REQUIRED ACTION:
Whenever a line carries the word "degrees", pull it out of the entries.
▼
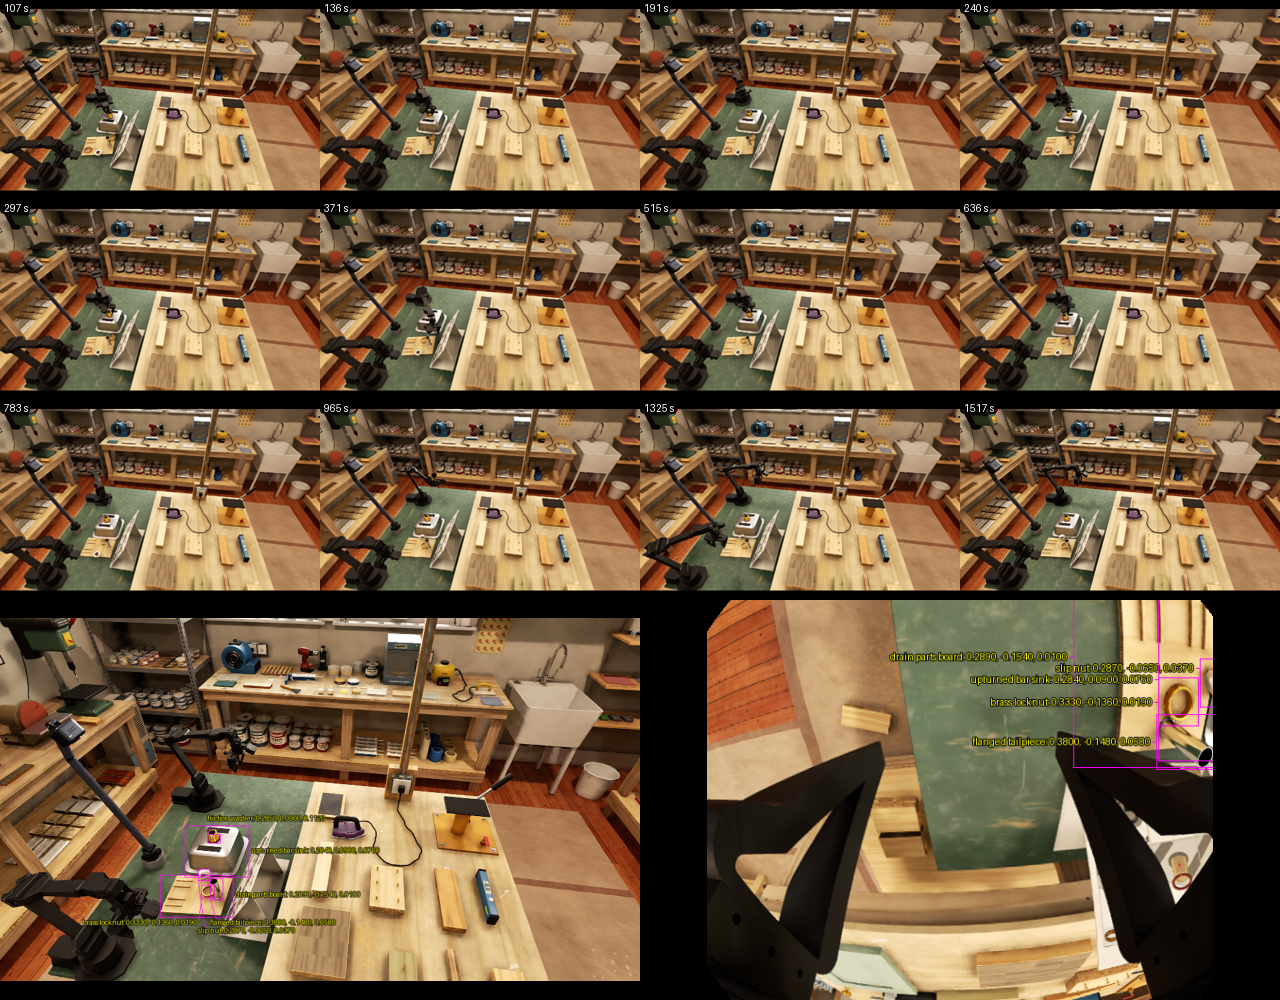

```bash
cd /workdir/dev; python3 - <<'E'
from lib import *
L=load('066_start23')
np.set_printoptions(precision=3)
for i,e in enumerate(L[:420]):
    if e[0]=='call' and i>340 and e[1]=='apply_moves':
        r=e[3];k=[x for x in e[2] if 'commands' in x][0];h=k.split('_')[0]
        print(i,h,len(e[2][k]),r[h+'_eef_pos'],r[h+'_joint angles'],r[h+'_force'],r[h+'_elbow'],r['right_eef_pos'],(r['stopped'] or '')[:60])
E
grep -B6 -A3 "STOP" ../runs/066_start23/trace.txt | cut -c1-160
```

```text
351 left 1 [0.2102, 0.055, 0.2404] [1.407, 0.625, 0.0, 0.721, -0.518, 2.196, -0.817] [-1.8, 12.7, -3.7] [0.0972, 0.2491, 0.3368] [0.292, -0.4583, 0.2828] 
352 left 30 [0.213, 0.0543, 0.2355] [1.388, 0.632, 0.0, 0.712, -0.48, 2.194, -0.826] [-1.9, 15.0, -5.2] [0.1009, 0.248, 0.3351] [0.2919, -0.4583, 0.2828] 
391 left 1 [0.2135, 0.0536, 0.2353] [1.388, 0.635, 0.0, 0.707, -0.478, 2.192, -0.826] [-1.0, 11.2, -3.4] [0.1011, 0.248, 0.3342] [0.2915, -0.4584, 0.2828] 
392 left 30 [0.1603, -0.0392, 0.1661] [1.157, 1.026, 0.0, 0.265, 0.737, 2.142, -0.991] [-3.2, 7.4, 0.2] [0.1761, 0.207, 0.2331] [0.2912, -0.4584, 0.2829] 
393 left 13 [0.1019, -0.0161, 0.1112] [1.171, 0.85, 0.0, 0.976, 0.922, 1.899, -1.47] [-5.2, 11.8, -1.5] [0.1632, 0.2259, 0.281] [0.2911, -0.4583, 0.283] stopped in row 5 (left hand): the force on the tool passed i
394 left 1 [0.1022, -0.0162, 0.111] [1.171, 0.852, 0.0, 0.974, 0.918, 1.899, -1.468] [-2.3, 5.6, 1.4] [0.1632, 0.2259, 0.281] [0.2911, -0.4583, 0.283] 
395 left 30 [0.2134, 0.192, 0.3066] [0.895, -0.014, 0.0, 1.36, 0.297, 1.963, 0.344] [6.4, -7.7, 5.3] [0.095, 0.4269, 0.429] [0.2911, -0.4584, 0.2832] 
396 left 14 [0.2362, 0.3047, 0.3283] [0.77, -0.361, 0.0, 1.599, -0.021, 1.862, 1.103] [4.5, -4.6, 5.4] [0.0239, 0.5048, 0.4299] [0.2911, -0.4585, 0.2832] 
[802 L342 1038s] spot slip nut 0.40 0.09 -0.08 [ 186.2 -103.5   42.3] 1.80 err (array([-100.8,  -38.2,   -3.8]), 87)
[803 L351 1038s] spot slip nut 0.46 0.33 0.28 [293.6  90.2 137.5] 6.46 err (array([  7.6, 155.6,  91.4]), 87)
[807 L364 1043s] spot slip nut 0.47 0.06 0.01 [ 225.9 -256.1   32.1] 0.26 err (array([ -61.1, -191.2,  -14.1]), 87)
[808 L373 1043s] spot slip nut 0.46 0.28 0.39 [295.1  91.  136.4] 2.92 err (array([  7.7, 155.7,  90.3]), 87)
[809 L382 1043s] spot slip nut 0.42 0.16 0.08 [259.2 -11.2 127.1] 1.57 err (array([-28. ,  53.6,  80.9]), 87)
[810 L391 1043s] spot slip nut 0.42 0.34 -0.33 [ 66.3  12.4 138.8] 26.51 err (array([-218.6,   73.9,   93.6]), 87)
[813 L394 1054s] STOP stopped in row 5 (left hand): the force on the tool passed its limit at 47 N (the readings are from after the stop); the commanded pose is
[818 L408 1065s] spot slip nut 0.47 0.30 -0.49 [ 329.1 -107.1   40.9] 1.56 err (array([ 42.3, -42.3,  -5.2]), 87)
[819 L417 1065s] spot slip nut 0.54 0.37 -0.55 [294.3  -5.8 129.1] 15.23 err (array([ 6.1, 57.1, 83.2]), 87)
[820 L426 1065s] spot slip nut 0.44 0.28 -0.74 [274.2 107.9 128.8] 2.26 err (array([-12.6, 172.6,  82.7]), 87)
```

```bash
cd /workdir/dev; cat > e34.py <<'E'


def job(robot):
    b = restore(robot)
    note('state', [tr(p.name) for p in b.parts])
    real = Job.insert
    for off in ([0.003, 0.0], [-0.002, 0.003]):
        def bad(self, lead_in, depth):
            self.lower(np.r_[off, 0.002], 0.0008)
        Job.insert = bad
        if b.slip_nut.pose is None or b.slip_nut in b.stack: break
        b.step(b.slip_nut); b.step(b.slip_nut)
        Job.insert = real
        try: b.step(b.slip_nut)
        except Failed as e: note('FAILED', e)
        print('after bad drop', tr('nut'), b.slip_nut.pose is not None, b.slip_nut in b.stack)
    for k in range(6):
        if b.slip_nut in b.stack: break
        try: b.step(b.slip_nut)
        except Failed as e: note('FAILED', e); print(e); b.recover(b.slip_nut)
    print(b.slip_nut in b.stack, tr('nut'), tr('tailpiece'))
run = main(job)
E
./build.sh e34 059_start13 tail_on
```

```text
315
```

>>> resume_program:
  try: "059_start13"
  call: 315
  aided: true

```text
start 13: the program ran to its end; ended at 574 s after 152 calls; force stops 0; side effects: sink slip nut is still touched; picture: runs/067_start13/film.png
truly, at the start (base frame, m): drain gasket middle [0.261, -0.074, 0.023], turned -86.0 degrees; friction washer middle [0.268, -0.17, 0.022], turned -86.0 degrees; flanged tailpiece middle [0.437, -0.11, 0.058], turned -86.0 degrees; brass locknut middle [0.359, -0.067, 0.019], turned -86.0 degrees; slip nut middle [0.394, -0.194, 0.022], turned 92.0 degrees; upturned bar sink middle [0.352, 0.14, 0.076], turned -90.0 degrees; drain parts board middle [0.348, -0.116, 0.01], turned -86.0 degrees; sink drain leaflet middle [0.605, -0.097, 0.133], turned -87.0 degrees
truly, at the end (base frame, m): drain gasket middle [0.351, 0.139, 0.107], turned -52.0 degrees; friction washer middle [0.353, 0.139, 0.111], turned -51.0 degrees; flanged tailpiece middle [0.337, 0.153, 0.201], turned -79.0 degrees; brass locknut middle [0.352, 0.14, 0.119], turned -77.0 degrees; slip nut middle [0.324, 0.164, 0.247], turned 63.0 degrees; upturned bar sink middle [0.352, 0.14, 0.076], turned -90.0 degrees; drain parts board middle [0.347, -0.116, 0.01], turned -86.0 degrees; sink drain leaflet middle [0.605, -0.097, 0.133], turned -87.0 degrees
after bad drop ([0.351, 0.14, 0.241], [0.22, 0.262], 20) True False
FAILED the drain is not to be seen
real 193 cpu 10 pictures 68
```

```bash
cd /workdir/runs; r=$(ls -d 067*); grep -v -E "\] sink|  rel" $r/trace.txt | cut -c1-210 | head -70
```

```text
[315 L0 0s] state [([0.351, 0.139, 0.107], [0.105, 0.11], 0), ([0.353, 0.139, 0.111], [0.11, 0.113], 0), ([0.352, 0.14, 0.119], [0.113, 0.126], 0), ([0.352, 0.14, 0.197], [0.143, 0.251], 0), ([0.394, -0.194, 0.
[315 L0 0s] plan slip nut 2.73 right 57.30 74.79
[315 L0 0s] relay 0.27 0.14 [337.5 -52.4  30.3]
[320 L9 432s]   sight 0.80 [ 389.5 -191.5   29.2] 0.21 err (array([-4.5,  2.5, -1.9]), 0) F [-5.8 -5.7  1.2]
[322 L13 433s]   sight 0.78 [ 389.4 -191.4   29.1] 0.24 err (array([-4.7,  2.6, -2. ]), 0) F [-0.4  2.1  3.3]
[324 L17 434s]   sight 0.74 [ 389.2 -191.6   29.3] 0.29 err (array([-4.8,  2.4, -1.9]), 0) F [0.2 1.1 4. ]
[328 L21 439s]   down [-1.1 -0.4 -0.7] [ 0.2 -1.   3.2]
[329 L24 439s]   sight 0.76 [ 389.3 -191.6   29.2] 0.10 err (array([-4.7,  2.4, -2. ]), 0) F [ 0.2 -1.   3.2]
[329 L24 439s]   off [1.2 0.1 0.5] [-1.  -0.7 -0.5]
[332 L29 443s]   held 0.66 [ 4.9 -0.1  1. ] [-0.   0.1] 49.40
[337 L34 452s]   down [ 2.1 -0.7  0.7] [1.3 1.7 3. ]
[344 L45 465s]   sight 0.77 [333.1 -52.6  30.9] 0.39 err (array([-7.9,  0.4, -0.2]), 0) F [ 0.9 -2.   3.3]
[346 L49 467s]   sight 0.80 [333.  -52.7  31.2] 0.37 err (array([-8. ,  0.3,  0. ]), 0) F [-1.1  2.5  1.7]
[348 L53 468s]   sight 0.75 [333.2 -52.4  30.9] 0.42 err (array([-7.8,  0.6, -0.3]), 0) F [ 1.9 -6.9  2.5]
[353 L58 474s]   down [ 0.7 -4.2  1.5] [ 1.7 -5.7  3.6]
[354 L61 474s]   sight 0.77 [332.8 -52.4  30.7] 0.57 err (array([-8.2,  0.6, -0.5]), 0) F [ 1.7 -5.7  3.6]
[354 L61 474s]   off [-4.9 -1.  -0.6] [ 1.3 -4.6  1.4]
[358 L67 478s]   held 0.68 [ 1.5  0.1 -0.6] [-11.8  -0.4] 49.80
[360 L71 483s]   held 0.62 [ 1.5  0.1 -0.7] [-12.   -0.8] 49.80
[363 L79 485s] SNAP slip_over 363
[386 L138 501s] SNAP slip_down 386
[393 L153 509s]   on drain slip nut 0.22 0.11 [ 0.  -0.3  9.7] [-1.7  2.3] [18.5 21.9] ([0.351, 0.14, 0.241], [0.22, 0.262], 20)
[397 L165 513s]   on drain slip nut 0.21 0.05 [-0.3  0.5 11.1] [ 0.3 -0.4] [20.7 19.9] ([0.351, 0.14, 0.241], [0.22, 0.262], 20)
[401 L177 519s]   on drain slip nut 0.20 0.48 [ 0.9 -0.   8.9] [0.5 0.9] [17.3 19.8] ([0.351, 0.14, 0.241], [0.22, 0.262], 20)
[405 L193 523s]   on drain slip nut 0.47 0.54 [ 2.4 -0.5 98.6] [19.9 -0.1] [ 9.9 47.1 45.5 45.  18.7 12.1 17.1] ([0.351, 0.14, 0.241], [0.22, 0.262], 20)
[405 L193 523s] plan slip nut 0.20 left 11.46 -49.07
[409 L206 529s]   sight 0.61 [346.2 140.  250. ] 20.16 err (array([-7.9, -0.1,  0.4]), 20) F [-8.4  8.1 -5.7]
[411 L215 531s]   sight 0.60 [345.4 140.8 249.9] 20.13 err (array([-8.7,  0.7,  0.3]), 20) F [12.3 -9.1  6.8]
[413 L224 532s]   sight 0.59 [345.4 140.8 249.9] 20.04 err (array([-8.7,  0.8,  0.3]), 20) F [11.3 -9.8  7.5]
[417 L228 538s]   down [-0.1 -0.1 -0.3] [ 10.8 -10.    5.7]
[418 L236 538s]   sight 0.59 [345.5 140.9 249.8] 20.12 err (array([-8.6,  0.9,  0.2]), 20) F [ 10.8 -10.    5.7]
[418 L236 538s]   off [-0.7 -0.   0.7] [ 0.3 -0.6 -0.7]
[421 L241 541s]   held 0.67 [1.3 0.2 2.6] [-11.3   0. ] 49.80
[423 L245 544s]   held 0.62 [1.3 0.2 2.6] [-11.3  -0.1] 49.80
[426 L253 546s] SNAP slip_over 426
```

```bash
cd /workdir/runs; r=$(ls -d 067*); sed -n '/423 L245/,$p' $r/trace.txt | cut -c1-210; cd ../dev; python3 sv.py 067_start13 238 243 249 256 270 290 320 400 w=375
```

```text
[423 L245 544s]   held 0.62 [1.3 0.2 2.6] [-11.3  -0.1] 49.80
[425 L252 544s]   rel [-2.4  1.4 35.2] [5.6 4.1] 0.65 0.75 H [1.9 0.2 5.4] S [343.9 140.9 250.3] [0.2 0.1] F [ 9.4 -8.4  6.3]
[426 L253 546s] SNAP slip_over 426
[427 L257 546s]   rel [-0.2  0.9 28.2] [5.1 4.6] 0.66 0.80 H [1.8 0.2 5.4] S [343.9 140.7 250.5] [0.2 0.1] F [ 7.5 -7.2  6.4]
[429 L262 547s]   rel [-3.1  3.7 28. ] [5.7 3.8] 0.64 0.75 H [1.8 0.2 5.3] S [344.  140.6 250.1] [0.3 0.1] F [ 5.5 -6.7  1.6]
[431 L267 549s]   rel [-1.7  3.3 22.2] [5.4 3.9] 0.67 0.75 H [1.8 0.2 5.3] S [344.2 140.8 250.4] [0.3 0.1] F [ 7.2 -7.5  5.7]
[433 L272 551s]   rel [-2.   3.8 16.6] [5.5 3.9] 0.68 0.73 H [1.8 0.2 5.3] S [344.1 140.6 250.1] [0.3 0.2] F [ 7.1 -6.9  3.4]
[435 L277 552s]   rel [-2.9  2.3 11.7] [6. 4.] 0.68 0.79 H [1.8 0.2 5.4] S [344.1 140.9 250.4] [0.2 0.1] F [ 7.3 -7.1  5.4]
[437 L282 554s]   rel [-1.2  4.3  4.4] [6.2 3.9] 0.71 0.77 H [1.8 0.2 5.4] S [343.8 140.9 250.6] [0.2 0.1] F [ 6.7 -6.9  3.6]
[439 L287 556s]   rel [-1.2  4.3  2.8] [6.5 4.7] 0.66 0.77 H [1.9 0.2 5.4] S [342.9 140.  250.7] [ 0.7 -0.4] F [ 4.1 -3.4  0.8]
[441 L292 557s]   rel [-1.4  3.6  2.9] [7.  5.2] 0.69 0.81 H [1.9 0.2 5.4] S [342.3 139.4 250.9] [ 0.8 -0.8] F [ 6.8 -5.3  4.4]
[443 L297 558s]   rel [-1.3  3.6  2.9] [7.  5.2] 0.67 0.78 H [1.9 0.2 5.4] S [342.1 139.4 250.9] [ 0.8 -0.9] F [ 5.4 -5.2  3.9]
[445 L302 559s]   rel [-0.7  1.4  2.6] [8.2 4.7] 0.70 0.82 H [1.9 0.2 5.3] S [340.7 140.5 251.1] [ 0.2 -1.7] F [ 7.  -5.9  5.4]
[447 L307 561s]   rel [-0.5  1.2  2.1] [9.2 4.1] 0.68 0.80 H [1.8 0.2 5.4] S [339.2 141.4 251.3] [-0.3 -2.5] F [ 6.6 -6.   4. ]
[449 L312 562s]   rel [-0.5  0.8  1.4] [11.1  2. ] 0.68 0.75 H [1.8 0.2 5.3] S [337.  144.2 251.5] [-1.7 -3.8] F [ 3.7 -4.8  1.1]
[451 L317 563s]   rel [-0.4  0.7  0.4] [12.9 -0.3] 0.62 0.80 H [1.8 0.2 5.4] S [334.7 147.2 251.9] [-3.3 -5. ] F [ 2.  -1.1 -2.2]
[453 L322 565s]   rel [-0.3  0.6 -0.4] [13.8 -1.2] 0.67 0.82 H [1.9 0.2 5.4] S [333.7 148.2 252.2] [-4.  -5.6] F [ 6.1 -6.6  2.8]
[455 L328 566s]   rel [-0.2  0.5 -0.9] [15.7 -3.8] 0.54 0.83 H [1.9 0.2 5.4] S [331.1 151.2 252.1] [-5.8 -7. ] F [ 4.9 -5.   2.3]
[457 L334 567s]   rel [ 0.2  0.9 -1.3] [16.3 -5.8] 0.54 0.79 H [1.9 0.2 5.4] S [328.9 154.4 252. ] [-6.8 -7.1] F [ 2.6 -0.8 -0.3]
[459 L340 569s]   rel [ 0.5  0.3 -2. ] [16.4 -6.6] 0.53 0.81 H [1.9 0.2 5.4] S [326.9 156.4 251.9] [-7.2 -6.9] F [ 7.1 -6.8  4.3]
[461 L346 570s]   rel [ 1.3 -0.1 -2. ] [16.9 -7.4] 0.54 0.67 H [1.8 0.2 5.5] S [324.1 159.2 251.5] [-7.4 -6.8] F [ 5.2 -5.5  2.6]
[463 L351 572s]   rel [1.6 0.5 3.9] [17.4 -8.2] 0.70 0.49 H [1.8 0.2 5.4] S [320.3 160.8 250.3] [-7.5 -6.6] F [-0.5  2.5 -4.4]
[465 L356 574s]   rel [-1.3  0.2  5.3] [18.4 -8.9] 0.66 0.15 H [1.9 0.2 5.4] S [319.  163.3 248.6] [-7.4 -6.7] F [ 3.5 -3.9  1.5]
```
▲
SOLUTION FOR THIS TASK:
truly, at the start (base frame, m): drain gasket middle [0.261, -0.074, 0.023], turned -86.0 degrees; friction washer middle [0.268, -0.17, 0.022], turned -86.0 degrees; flanged tailpiece middle [0.437, -0.11, 0.058], turned -86.0 degrees; brass locknut middle [0.359, -0.067, 0.019], turned -86.0 degrees; slip nut middle [0.394, -0.194, 0.022], turned 92.0 degrees; upturned bar sink middle [0.352, 0.14, 0.076], turned -90.0 degrees; drain parts board middle [0.348, -0.116, 0.01], turned -86.0 degrees; sink drain leaflet middle [0.605, -0.097, 0.133], turned -87.0 degrees
truly, at the end (base frame, m): drain gasket middle [0.351, 0.139, 0.107], turned -52.0 degrees; friction washer middle [0.353, 0.139, 0.111], turned -51.0 degrees; flanged tailpiece middle [0.337, 0.153, 0.201], turned -79.0 degrees; brass locknut middle [0.352, 0.14, 0.119], turned -77.0 degrees; slip nut middle [0.324, 0.164, 0.247], turned 63.0 degrees; upturned bar sink middle [0.352, 0.14, 0.076], turned -90.0 degrees; drain parts board middle [0.347, -0.116, 0.01], turned -86.0 degrees; sink drain leaflet middle [0.605, -0.097, 0.133], turned -87.0 degrees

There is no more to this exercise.